Natrajan's group develops luminescent lanthanide complexes for chemical and biological sensing. Research directions: (1) Time-gated lanthanide luminescence sensing β long-lifetime Eu3+, Tb3+, and Yb3+ complexes with millisecond emission lifetimes for background-free sensing in cells and tissue; (2) Intracellular sensing β luminescent probes for sensing O2, pH, viscosity, and specific enzymes inside living cells with spatiotemporal resolution; (3) Chiral discrimination β circularly polarized luminescence (CPL) from Eu3+ complexes for enantioselective sensing; (4) Responsive probes β switchable lanthanide complexes as ratiometric sensors for biomedical imaging. The long-lifetime emission enables time-gating strategies analogous to quantum sensing protocols.
Parkinson's group uses ultrafast optical spectroscopy to study carrier dynamics in photonic materials with quantum device applications. Research directions: (1) Time-resolved photoluminescence β TRPL with single-photon counting to map exciton lifetimes, diffusion, and defect trapping in GaN, perovskite, and 2D semiconductor quantum wells; (2) Optical single-particle spectroscopy β isolating single nanowires or nanocrystals for defect-free measurements of intrinsic optical properties; (3) Photon-number statistics β Hanbury BrownβTwiss measurements of single-photon purity from quantum dots and localized excitons; (4) Semiconductor quantum sensing interfaces β studying how carrier dynamics affect the fidelity of semiconductor-based quantum sensors and emitters.

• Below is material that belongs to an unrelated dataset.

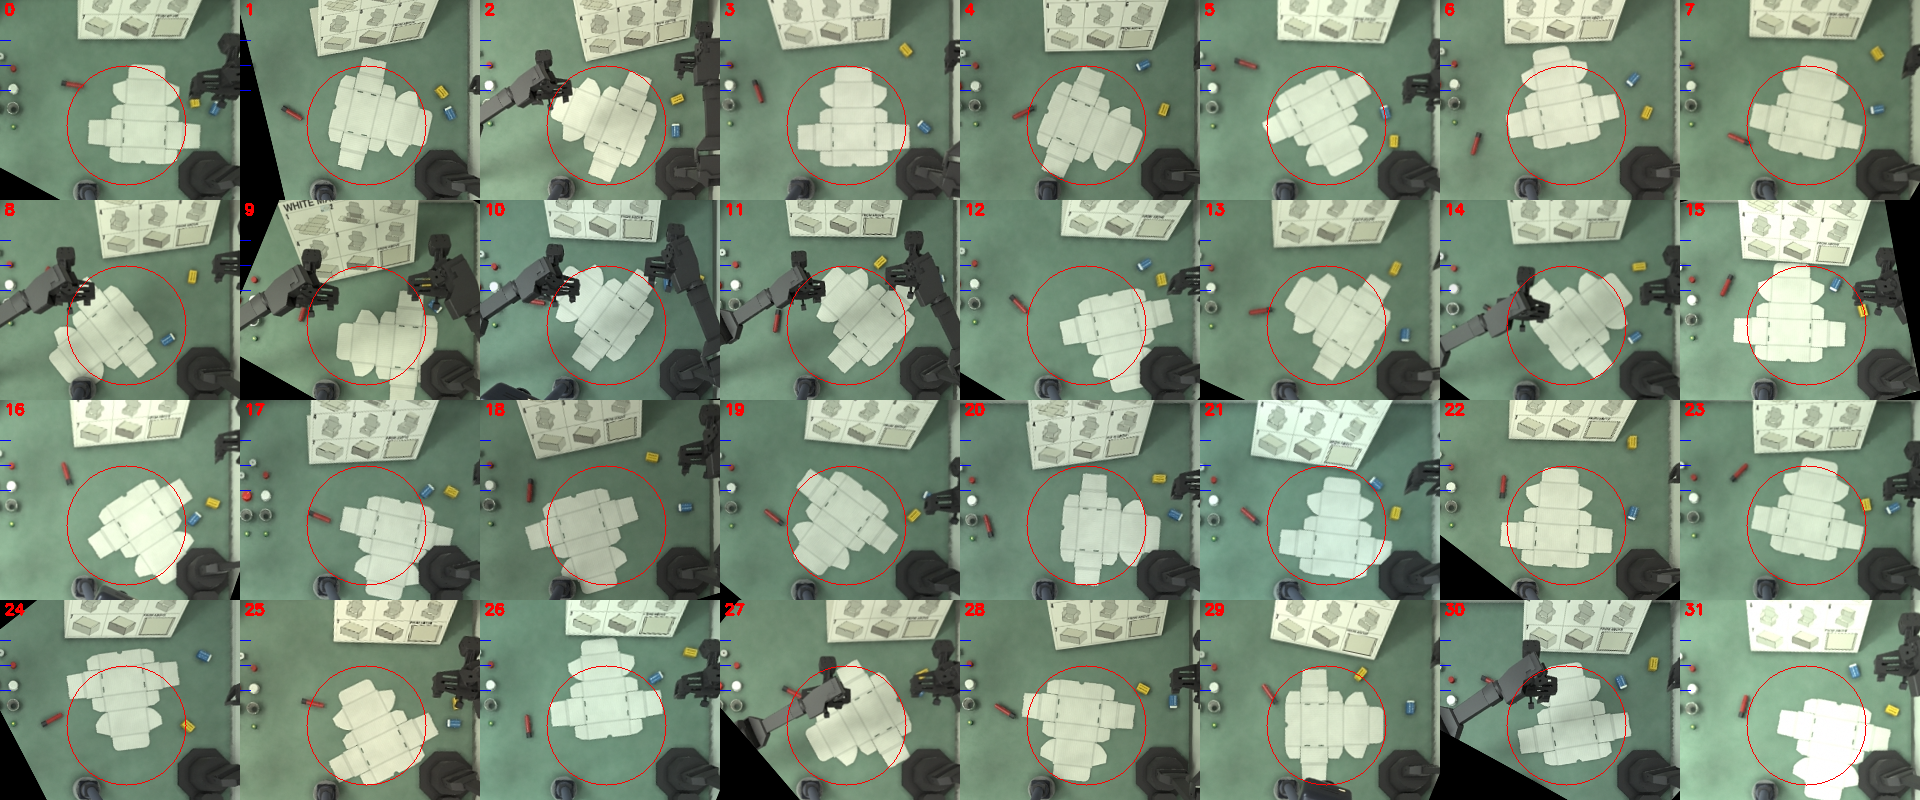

Simpson runs the experimental quantum imaging and sensing laboratory at Melbourne and is the closest match at this institution to a bio-oriented NV sensing postdoc. Two active threads: (i) widefield NV magnetic and spin-relaxation imaging of living cells and tissue, including magnetic imaging of magnetotactic bacteria, cellular free radicals and paramagnetic ion transport, and quantum-probe imaging of neuronal activity; and (ii) engineering Australia's most sensitive diamond vector magnetometer with RMIT and Phasor Innovation, aimed at navigation, underground/undersea sensing and, explicitly, mapping magnetic signals of the human brain in unshielded environments. That second thread is a direct bid at bioelectromagnetism with a quantum sensor. Positioned against the established body of NV-ensemble quantum sensing work β DEER, nanoscale NMR and T1 relaxometry protocols operating at pT/sqrt(Hz) field sensitivity β Simpson's work is a continuation of exactly that lineage, pushing ensemble DEER/T1-relaxometry contrast mechanisms out of the physics lab and into cell biology and human-scale magnetoencephalography. Preferred attributes present: bioelectromagnetism, human-subject ambitions, sensitivity-limited (not fabrication-limited) programme. QUBIC investigator; recruits postdocs regularly.
Treussart uses fluorescent nanodiamonds (NV centres) as photostable bio-probes: intracellular single-particle tracking, nanoscale thermometry/magnetometry, and multimodal biosensing in cells and organisms, alongside super-resolution imaging - a direct NV-ensemble-to-biology bridge. In the broader landscape of NV-centre ensemble quantum sensing (DEER, nano-NMR, T1 relaxometry) operating near pT/sqrt(Hz) sensitivity, this work is applied here to living cells via nanodiamond probes.